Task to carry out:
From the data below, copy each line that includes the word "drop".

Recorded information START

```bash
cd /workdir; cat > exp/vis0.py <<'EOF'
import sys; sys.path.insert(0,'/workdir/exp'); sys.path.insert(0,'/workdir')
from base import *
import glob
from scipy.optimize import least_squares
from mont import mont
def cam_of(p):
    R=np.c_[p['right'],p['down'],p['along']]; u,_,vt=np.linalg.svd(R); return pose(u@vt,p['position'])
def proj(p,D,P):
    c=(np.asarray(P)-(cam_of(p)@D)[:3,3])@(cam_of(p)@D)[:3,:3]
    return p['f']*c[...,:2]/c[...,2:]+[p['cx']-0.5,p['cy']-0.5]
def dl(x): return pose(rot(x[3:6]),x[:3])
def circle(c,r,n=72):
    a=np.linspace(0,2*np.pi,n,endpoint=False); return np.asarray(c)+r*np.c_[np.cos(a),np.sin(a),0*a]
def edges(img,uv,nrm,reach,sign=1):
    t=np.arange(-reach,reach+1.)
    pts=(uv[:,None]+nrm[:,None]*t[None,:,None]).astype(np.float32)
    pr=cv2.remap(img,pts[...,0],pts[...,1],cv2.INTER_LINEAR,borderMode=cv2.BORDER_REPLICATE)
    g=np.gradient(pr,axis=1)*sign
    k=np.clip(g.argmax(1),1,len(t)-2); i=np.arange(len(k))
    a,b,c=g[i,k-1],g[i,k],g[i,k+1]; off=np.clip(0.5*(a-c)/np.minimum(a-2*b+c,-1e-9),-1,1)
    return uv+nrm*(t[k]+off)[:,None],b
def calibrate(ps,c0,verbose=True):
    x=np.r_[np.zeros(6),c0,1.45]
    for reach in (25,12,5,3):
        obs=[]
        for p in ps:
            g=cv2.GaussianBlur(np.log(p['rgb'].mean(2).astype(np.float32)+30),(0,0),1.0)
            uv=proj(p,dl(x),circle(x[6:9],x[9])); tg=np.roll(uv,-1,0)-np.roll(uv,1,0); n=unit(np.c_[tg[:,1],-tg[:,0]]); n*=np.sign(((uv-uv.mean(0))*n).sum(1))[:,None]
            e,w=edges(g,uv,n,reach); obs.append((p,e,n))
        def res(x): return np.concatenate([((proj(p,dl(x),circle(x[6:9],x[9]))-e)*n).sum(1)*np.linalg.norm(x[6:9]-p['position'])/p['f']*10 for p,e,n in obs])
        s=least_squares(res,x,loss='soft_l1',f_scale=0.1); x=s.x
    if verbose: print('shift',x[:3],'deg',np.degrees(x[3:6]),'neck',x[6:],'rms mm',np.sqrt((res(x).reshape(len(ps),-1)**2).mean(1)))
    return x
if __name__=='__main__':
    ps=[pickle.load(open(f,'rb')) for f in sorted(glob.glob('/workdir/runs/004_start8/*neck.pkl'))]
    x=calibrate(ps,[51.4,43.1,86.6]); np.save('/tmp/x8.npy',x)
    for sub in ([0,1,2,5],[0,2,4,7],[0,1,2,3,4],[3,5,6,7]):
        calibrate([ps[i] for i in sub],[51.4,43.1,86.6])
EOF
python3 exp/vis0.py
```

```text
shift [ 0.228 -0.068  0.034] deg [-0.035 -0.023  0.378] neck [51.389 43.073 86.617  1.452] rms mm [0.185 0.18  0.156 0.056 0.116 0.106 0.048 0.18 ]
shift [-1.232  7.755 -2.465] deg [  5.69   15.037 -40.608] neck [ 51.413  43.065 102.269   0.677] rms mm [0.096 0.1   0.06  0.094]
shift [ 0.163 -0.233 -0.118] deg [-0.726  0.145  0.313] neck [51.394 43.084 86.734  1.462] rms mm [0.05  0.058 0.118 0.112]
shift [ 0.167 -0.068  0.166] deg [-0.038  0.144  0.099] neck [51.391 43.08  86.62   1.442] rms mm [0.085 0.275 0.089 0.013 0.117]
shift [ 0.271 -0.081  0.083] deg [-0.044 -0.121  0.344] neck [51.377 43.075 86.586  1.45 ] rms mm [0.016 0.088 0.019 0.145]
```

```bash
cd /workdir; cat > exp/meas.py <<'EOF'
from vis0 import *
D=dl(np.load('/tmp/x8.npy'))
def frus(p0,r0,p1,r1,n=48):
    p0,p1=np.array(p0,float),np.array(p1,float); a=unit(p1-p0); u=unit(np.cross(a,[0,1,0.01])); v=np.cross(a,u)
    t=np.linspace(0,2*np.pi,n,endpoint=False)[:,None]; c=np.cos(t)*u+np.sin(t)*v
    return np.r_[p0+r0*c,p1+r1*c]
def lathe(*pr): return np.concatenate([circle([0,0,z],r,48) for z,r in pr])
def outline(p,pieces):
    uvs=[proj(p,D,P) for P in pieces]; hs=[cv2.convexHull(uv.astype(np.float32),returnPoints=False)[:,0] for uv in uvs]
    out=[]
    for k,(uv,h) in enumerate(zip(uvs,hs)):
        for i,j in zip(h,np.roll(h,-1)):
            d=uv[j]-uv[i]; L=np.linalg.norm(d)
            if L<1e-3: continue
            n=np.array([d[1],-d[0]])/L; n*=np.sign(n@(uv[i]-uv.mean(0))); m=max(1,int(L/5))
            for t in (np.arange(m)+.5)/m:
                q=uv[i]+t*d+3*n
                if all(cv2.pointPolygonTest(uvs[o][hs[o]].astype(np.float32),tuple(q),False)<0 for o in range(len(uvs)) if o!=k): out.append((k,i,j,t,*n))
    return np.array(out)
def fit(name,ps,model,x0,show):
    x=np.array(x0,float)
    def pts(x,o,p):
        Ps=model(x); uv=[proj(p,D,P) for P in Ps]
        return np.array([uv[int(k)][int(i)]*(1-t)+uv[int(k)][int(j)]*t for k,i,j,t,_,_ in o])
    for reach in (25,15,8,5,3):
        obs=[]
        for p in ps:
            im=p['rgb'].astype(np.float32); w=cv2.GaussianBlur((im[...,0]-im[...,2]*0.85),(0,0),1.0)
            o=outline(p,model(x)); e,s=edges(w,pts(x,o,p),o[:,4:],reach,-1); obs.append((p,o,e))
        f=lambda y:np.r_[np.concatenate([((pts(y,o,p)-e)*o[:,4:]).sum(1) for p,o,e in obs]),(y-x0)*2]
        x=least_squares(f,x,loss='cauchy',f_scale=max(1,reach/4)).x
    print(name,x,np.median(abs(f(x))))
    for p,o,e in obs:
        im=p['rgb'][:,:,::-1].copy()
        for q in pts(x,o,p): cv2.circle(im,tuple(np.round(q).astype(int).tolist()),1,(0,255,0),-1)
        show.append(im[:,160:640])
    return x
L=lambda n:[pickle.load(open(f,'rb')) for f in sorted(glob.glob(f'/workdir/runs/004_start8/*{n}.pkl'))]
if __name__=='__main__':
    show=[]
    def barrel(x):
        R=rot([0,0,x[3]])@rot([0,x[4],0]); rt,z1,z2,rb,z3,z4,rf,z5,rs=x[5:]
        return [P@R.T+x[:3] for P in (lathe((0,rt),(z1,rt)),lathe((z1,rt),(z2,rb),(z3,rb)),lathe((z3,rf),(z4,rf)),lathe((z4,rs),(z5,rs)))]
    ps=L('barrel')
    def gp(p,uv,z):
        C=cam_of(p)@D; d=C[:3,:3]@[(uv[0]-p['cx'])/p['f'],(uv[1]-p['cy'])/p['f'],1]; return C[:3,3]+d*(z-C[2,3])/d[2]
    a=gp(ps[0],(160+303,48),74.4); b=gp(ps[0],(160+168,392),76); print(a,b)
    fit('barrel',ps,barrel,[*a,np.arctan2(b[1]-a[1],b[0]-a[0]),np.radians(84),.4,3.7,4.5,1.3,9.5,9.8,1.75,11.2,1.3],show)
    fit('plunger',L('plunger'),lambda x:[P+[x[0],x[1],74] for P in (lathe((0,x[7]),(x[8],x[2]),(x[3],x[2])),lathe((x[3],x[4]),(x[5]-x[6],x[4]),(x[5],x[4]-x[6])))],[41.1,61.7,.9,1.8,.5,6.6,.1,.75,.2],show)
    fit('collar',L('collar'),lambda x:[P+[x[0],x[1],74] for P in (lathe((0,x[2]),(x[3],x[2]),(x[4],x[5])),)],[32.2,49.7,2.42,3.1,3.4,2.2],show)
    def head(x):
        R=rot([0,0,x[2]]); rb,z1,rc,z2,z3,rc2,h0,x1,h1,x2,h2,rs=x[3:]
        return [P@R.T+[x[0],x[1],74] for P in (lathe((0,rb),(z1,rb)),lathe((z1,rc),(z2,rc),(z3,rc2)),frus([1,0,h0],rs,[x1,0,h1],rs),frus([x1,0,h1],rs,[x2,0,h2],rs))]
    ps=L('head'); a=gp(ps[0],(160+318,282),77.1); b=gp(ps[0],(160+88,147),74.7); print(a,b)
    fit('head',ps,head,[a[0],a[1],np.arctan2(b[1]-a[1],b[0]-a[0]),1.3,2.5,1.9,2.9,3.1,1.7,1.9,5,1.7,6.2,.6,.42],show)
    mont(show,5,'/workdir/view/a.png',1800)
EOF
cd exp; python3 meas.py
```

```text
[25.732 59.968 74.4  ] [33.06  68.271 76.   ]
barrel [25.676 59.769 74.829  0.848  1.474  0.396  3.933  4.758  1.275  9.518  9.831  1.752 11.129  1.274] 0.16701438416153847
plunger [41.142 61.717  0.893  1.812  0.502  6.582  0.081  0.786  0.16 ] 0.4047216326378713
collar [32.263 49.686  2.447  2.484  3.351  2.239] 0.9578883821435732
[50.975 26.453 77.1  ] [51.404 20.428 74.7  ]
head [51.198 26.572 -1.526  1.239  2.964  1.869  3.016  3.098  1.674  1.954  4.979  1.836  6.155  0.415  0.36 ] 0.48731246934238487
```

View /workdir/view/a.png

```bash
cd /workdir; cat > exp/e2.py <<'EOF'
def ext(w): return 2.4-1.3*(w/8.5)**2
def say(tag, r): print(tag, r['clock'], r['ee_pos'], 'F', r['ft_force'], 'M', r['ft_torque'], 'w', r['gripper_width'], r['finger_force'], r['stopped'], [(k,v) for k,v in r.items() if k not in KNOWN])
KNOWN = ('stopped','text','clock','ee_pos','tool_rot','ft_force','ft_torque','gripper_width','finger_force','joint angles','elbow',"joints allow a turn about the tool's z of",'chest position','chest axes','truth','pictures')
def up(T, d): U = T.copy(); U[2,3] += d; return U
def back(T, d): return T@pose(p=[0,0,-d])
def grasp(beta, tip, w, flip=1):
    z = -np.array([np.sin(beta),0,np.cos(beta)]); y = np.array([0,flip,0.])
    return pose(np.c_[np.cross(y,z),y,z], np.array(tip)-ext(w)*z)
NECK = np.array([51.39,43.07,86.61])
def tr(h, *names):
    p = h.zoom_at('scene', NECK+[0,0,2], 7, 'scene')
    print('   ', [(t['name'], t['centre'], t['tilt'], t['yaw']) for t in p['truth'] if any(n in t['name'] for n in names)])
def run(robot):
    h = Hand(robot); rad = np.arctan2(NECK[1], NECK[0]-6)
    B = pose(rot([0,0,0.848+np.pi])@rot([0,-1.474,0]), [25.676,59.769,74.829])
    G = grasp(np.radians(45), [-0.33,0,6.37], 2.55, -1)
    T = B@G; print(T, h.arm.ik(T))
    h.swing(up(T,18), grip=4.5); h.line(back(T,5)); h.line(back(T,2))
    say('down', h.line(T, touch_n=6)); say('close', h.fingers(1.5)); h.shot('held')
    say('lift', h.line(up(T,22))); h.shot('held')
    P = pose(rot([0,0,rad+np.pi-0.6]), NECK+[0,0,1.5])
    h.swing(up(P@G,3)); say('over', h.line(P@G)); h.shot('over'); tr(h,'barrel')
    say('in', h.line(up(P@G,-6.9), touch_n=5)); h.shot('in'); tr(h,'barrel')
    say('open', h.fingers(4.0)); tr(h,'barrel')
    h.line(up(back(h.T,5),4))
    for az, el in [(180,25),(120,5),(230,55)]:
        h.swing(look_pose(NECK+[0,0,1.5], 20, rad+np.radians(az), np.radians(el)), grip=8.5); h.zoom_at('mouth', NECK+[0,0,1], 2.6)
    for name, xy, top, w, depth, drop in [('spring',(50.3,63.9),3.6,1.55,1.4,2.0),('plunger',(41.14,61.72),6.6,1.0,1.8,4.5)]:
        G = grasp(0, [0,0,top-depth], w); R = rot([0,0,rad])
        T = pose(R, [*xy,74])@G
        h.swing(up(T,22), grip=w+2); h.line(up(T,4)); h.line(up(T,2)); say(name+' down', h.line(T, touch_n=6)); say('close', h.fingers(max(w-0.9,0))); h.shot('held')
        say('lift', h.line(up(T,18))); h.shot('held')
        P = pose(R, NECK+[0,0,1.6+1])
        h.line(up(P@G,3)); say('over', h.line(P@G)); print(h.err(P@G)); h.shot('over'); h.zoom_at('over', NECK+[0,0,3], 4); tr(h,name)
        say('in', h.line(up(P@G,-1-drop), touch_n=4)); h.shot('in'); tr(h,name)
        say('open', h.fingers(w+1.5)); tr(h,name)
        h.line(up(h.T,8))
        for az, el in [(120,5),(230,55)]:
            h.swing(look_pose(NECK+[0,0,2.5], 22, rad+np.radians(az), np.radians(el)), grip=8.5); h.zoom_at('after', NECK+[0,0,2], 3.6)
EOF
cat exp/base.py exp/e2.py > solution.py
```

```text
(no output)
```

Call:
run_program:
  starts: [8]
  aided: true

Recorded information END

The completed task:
    for name, xy, top, w, depth, drop in [('spring',(50.3,63.9),3.6,1.55,1.4,2.0),('plunger',(41.14,61.72),6.6,1.0,1.8,4.5)]:
        say('in', h.line(up(P@G,-1-drop), touch_n=4)); h.shot('in'); tr(h,name)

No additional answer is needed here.